Op een groot aantal punten laat het rapport van de AD zien dat de wijze van uitoefening van het financiële toezicht toereikend en verantwoord is. Dat neemt niet weg dat de AD ook conclusies trekt over de afdekking van de ministeriële verantwoordelijkheid voor het financiële toezicht op de corporatiesector. De constatering dat onvoldoende scherp is geformuleerd welke taken moeten worden uitgevoerd bij het financiële toezicht en de verschillende verwachtingen daaromtrent die de AD constateert tussen CFV en VROM, geven aanleiding om op dit punt te komen tot verbeteringen. Ik heb daarover inmiddels gesproken met het bestuur van het CFV. De uitgangspunten inzake de uitoefening van het financiële toezicht zoals beschreven in paragraaf 2 staan daarbij voorop. Vanuit die uitgangspunten heb ik met het bestuur afgesproken in de komende maanden te komen tot een gezamenlijke formulering van wat het financiële toezicht moet inhouden, hoe zich dit verhoudt tot het volkshuisvestelijke toezicht op de corporaties, op welke wijze de taken en bevoegdheden tussen VROM en het CFV moeten zijn verdeeld en wat aanvullend nog nodig is om aldus de ministeriële verantwoordelijkheid af te dekken. Ik zal op basis van de uitkomsten van die nadere analyse bezien of, en zo ja welke, maatregelen nodig zijn. Ik neem mij voor u over de uitkomsten hiervan in het najaar te informeren.

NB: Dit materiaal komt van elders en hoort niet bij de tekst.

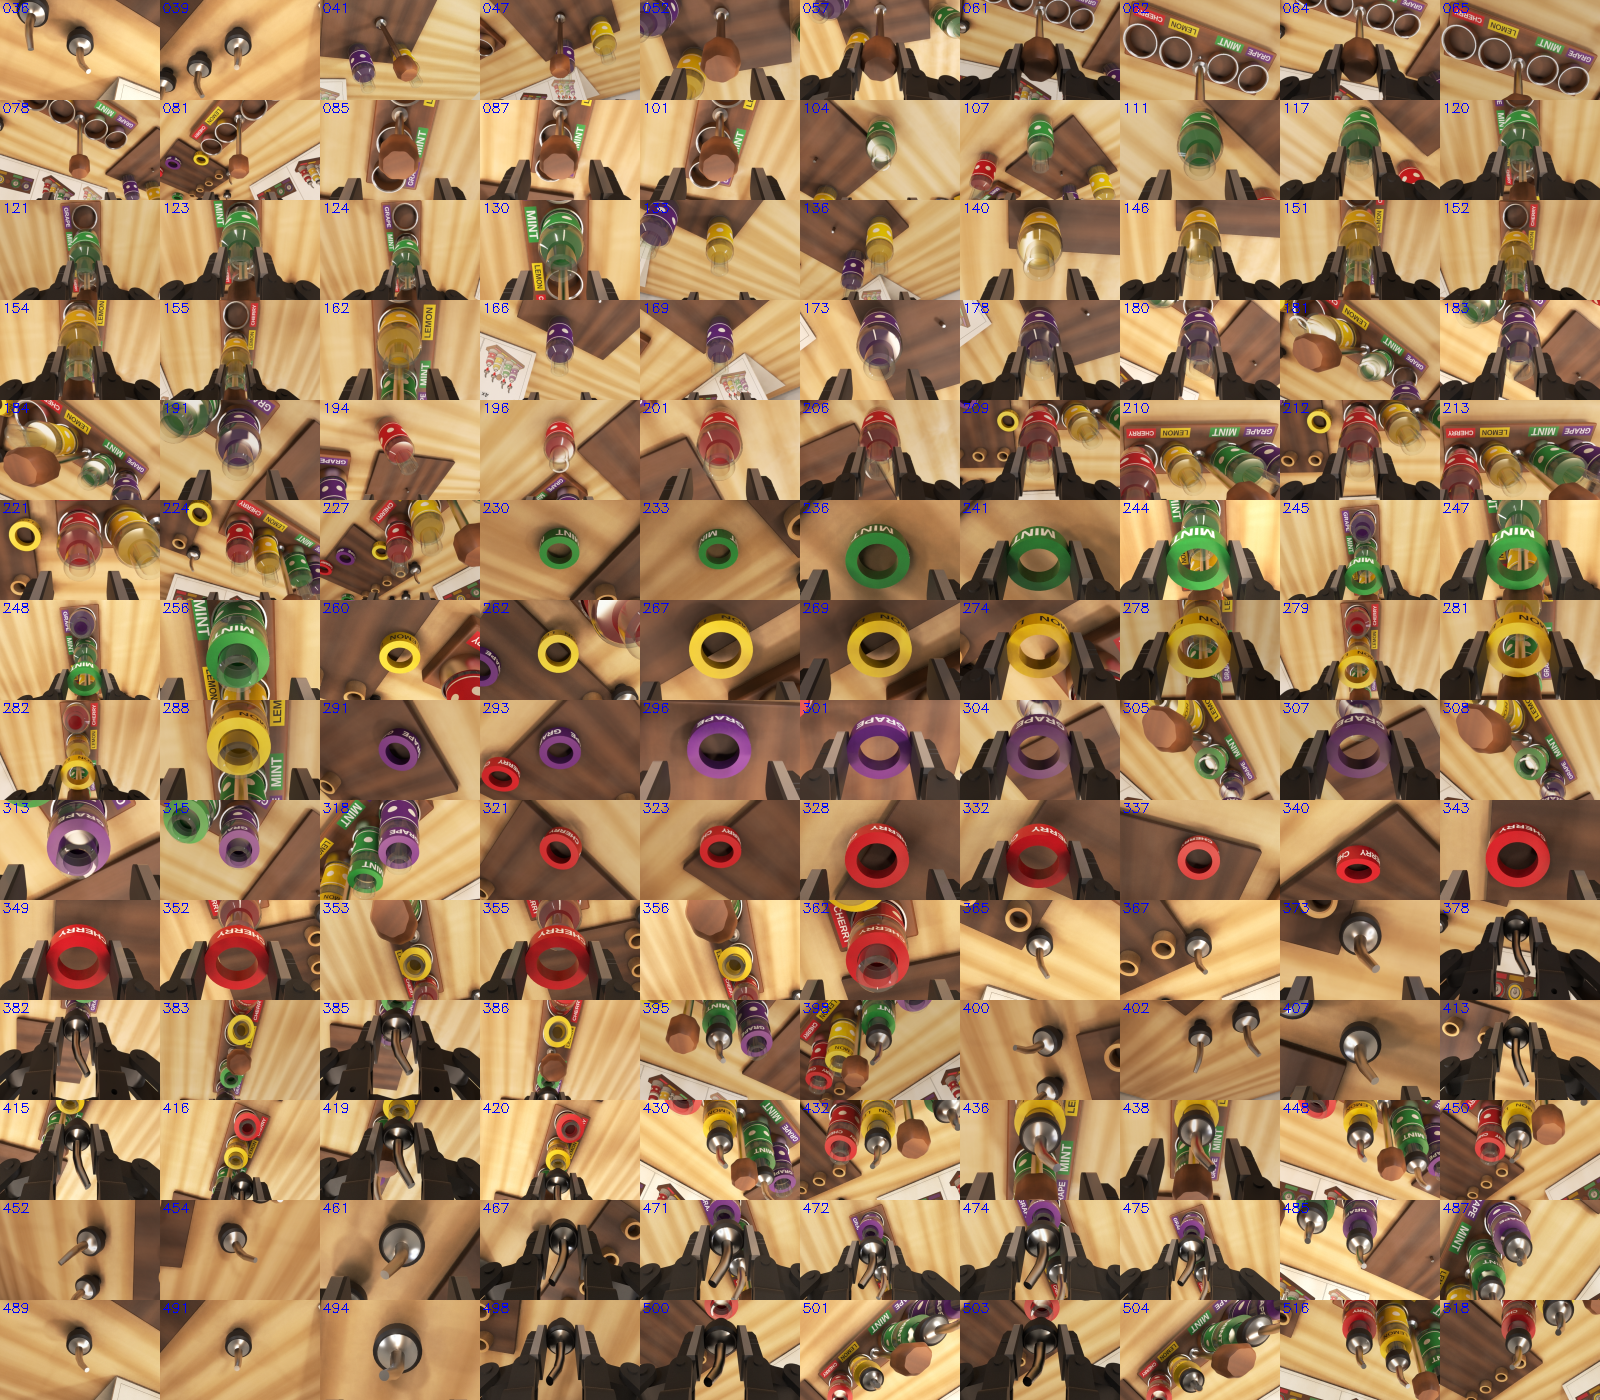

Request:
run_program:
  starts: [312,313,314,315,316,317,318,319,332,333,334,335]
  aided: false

Wat betreft de situatie bij de onderzochte woningcorporaties merk ik op dat de AD zich in zijn onderzoek heeft moeten richten op de gegevens over de periode tot en met het boekjaar 2001. Het reguliere financiële toezicht, alsmede een beoordeling van de toereikendheid daarvan, kan zich slechts baseren op de situatie zoals die bestond in het laatste boekjaar waarover gegevens bekend zijn. Dat neemt niet weg dat zich inmiddels ontwikkelingen kunnen voordoen die uit een oogpunt van financieel toezicht aandacht vragen en waarop alert moet worden gereageerd. Op basis van verschillende signalen, waaronder ook recente persberichten over omstreden financieringsbronnen bij woningcorporatie Het Oosten, zal ik een dezer dagen de directie van Het Oosten uitnodigen voor een gesprek met mijn ministerie. Wat betreft de situatie bij Woonzorg Nederland heb ik inmiddels het Centraal Fonds verzocht mij stelselmatig en indien nodig tussentijds te informeren over de (financiële) ontwikkelingen bij deze woningcorporatie. Het gaat daarbij onder andere om de ontwikkeling van de beleggingsportefeuille, de risicoreductie, de ontwikkeling van de deelnemingen en de voortgang van de reorganisatie.

Ik hoop u hiermee voldoende te hebben geïnformeerd.

De Minister van Volkshuisvesting, Ruimtelijke Ordening en Milieubeheer,

S. M. Dekker


XNoot
1

Ter inzage gelegd bij het Centraal Informatiepunt Tweede Kamer.